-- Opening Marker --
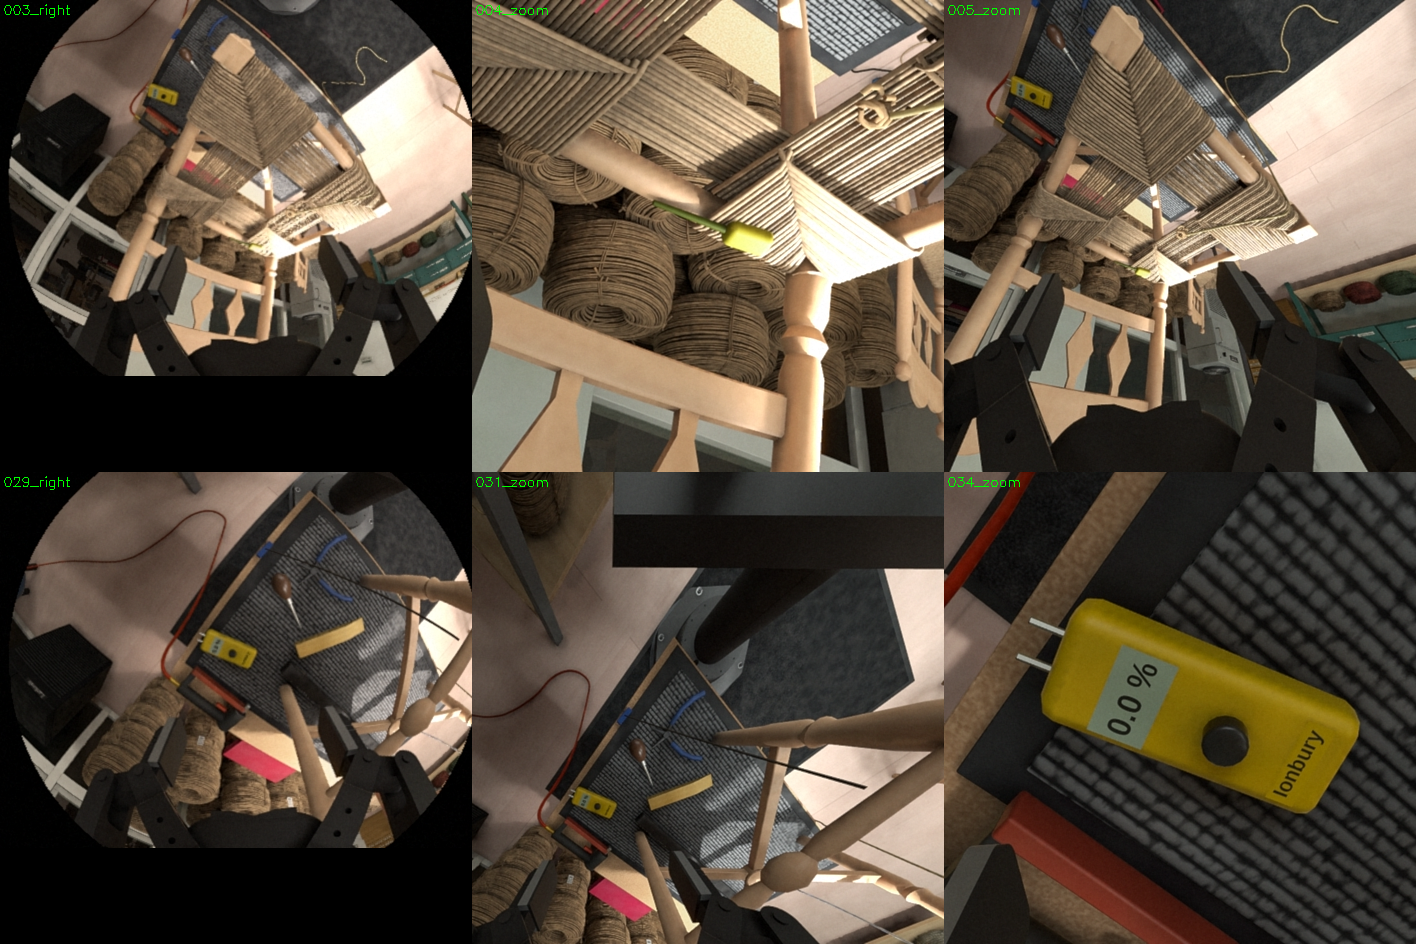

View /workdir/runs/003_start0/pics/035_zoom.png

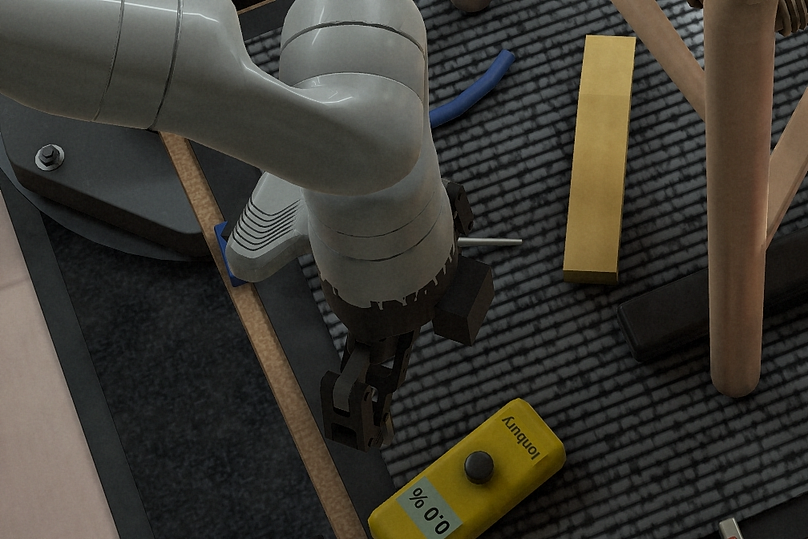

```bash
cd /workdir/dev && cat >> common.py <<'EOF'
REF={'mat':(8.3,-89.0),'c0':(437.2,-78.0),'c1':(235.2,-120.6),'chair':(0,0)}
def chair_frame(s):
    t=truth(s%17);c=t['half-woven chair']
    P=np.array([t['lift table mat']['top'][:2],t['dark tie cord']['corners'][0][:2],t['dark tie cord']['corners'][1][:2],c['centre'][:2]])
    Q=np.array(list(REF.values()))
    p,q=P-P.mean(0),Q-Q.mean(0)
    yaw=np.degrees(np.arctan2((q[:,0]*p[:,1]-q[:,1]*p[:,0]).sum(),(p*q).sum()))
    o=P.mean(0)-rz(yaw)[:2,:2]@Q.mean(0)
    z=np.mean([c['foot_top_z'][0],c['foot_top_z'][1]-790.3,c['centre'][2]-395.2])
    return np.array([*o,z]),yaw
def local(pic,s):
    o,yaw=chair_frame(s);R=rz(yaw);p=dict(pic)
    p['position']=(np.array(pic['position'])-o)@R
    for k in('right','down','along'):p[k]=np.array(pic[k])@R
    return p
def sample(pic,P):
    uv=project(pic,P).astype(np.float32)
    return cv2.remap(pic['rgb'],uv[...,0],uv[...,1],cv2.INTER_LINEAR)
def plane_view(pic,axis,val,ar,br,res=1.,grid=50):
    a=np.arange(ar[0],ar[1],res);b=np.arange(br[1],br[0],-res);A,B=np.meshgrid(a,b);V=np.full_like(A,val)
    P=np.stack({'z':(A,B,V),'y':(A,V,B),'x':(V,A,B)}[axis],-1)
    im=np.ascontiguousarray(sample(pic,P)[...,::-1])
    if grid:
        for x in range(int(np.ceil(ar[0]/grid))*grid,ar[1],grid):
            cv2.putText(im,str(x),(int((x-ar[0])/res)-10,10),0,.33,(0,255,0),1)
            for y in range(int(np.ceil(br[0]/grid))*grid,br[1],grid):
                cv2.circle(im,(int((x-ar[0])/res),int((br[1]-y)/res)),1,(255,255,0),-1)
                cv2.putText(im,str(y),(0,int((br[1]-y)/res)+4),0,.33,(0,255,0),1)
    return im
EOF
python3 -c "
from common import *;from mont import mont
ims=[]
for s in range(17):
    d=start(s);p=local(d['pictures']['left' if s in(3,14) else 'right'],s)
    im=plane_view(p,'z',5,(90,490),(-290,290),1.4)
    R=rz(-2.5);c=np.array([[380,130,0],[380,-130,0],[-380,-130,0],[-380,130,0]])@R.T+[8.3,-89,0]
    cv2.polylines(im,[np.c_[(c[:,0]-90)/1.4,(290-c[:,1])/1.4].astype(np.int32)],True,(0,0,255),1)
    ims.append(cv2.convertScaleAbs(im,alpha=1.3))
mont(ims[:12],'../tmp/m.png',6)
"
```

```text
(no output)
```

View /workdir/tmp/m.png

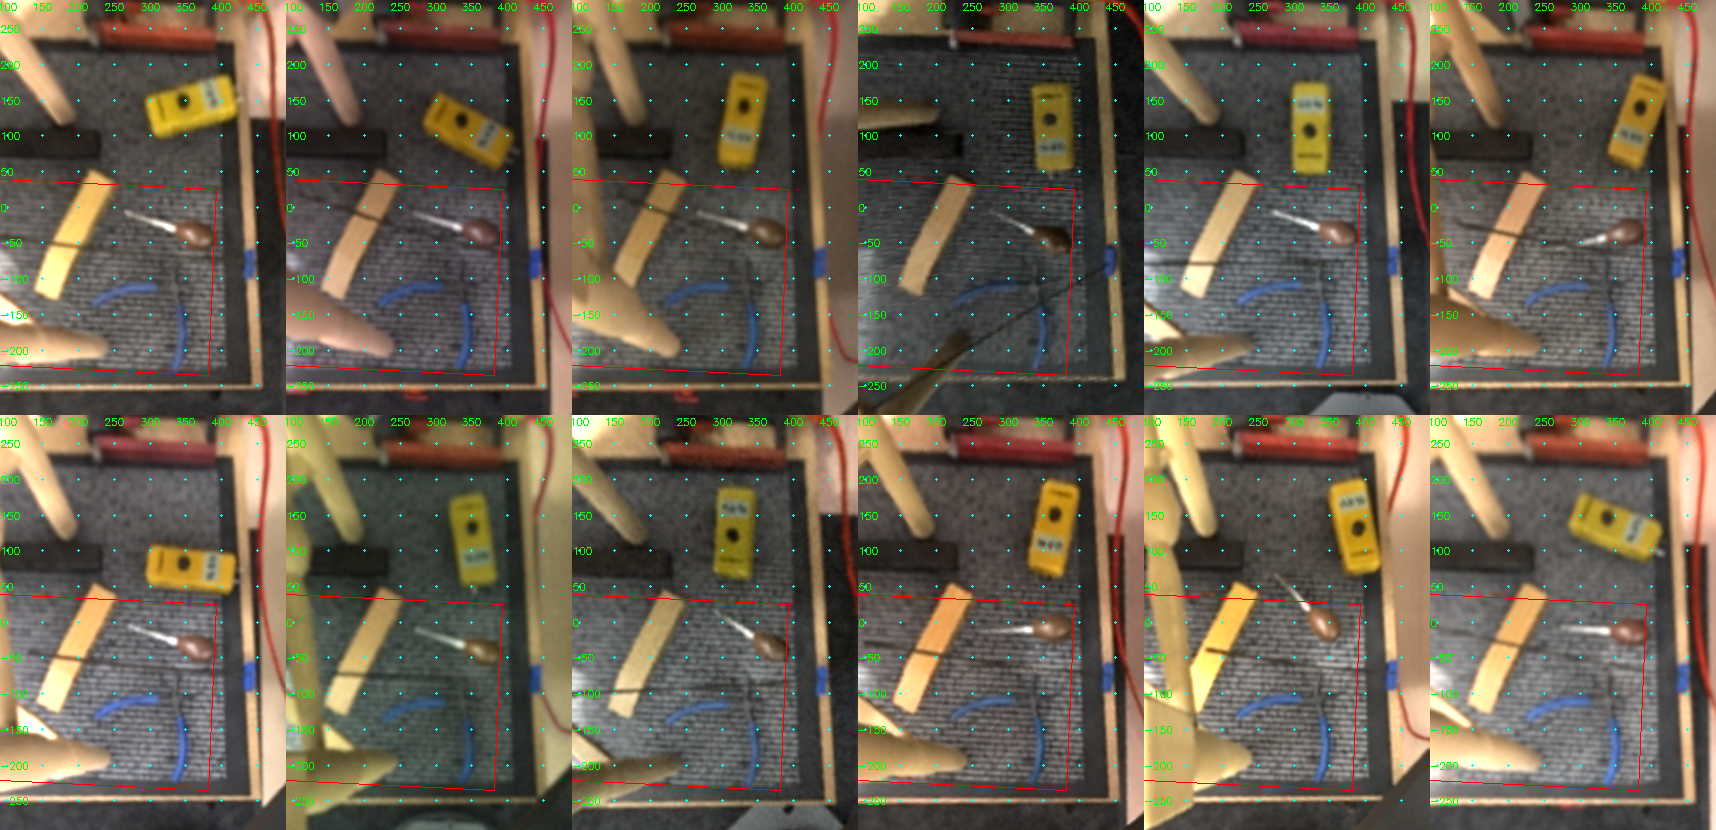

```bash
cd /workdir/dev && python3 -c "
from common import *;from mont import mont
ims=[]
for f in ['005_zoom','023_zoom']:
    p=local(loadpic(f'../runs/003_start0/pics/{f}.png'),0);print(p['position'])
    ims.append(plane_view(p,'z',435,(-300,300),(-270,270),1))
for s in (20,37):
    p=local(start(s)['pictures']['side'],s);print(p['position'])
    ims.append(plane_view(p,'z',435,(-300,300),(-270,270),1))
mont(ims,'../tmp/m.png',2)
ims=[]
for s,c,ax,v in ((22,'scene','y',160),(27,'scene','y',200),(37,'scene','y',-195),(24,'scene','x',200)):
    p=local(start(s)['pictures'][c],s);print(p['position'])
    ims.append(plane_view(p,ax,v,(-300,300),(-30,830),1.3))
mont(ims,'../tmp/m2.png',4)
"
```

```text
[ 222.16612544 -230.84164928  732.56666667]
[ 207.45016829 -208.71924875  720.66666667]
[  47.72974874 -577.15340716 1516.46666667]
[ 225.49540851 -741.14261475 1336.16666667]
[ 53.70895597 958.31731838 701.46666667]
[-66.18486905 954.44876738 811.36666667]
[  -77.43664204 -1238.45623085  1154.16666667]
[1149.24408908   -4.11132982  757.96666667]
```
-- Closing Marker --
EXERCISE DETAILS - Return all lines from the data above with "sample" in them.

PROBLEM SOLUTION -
def sample(pic,P):
    im=np.ascontiguousarray(sample(pic,P)[...,::-1])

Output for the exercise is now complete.